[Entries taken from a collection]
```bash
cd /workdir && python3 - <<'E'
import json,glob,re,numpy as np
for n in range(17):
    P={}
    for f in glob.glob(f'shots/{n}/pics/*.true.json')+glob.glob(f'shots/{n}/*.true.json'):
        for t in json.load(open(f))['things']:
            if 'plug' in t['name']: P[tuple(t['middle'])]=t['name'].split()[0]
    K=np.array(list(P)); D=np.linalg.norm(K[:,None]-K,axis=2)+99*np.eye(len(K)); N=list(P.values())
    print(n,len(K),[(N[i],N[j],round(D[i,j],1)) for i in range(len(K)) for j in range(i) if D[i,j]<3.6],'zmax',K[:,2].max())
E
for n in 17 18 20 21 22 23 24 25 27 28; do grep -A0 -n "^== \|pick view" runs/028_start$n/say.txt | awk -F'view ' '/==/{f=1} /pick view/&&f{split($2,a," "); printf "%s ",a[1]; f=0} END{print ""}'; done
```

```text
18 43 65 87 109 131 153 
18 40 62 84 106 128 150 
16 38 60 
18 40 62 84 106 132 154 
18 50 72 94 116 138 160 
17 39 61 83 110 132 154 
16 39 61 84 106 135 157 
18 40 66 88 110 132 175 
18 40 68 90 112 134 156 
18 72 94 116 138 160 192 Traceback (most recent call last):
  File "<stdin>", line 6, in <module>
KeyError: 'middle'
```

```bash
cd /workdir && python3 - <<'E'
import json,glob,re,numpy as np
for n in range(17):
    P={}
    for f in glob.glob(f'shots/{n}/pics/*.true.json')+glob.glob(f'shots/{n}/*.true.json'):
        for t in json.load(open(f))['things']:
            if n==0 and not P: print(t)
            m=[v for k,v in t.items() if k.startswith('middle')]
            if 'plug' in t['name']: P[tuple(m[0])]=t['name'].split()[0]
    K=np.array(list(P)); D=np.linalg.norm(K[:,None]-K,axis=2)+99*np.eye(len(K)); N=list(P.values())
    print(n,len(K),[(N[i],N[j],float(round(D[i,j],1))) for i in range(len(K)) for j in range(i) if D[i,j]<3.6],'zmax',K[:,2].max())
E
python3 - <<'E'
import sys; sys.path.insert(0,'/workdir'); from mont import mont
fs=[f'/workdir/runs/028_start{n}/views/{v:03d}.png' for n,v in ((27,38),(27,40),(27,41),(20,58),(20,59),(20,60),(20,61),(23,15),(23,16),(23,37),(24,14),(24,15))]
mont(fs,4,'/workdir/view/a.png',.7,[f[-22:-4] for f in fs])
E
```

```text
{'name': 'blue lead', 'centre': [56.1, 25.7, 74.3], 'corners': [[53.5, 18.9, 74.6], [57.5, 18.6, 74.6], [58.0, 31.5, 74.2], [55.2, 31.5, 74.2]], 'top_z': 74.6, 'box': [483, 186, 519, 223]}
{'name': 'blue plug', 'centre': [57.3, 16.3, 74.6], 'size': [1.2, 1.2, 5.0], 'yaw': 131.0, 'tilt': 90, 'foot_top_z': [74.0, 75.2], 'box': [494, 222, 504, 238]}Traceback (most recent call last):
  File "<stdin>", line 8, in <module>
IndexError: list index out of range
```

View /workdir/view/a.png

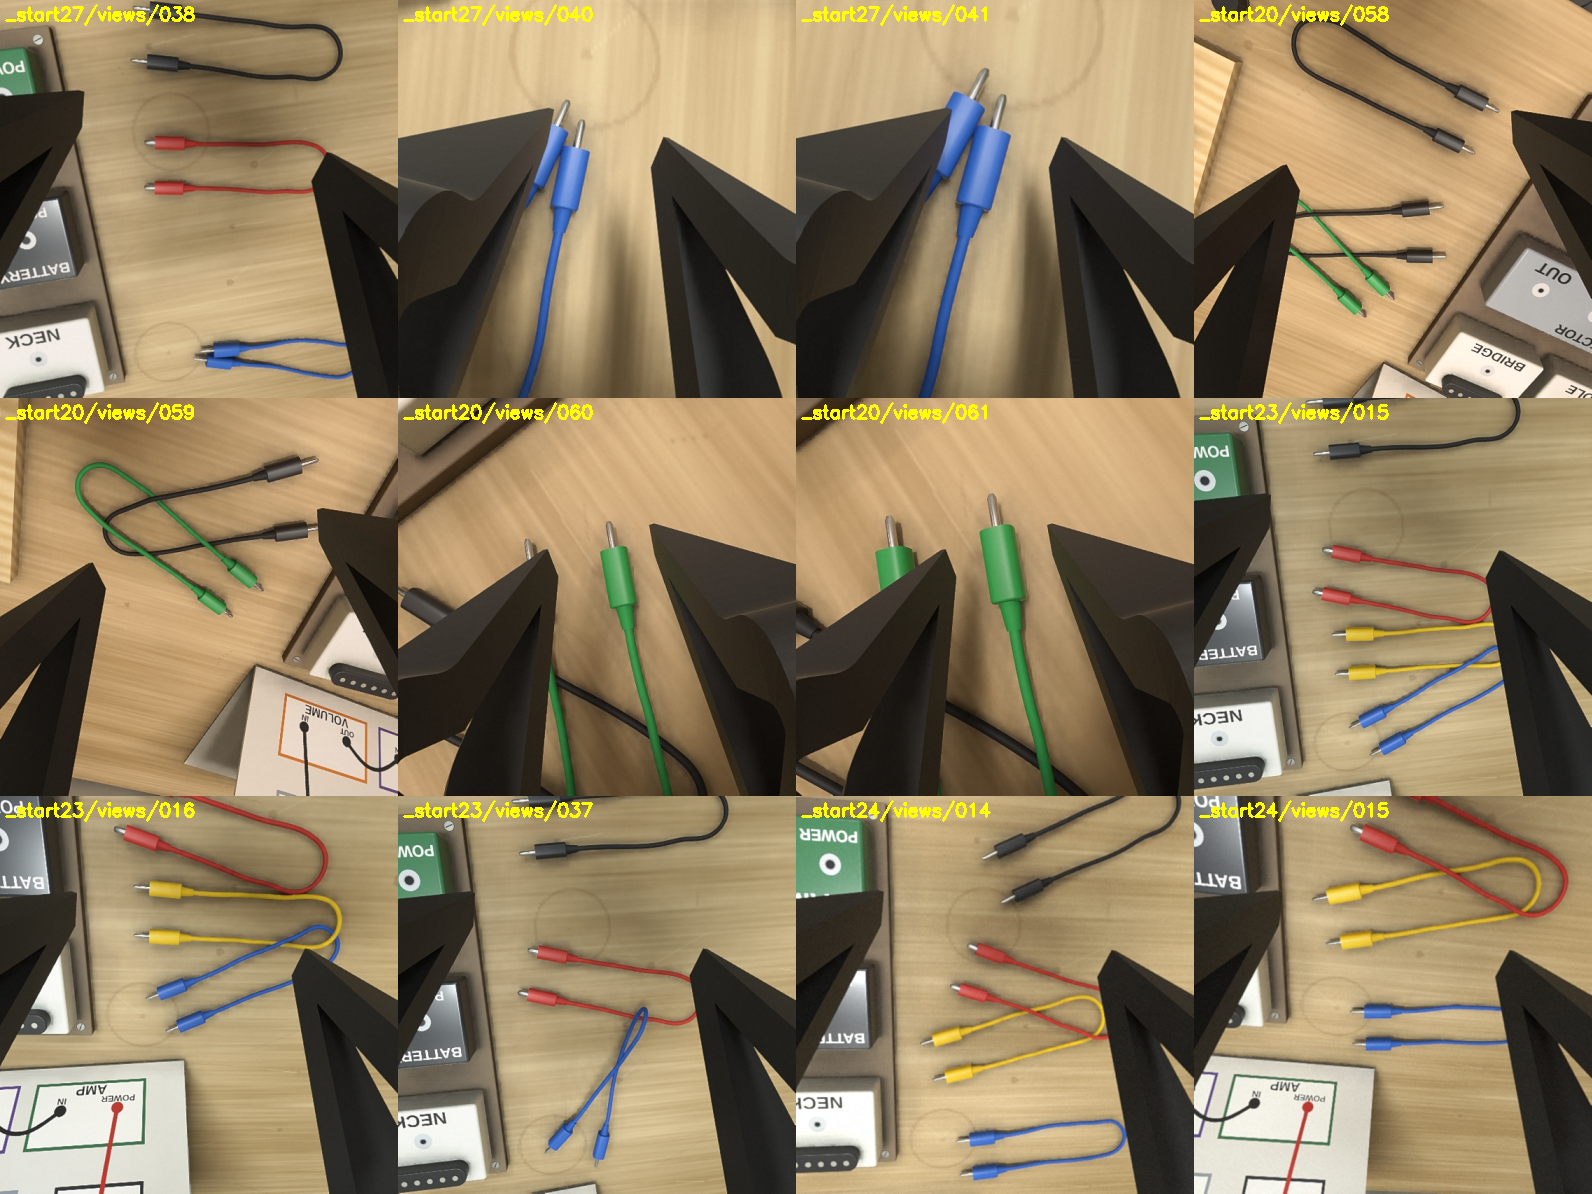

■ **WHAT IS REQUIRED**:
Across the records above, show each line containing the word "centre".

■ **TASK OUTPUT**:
{'name': 'blue lead', 'centre': [56.1, 25.7, 74.3], 'corners': [[53.5, 18.9, 74.6], [57.5, 18.6, 74.6], [58.0, 31.5, 74.2], [55.2, 31.5, 74.2]], 'top_z': 74.6, 'box': [483, 186, 519, 223]}
{'name': 'blue plug', 'centre': [57.3, 16.3, 74.6], 'size': [1.2, 1.2, 5.0], 'yaw': 131.0, 'tilt': 90, 'foot_top_z': [74.0, 75.2], 'box': [494, 222, 504, 238]}Traceback (most recent call last):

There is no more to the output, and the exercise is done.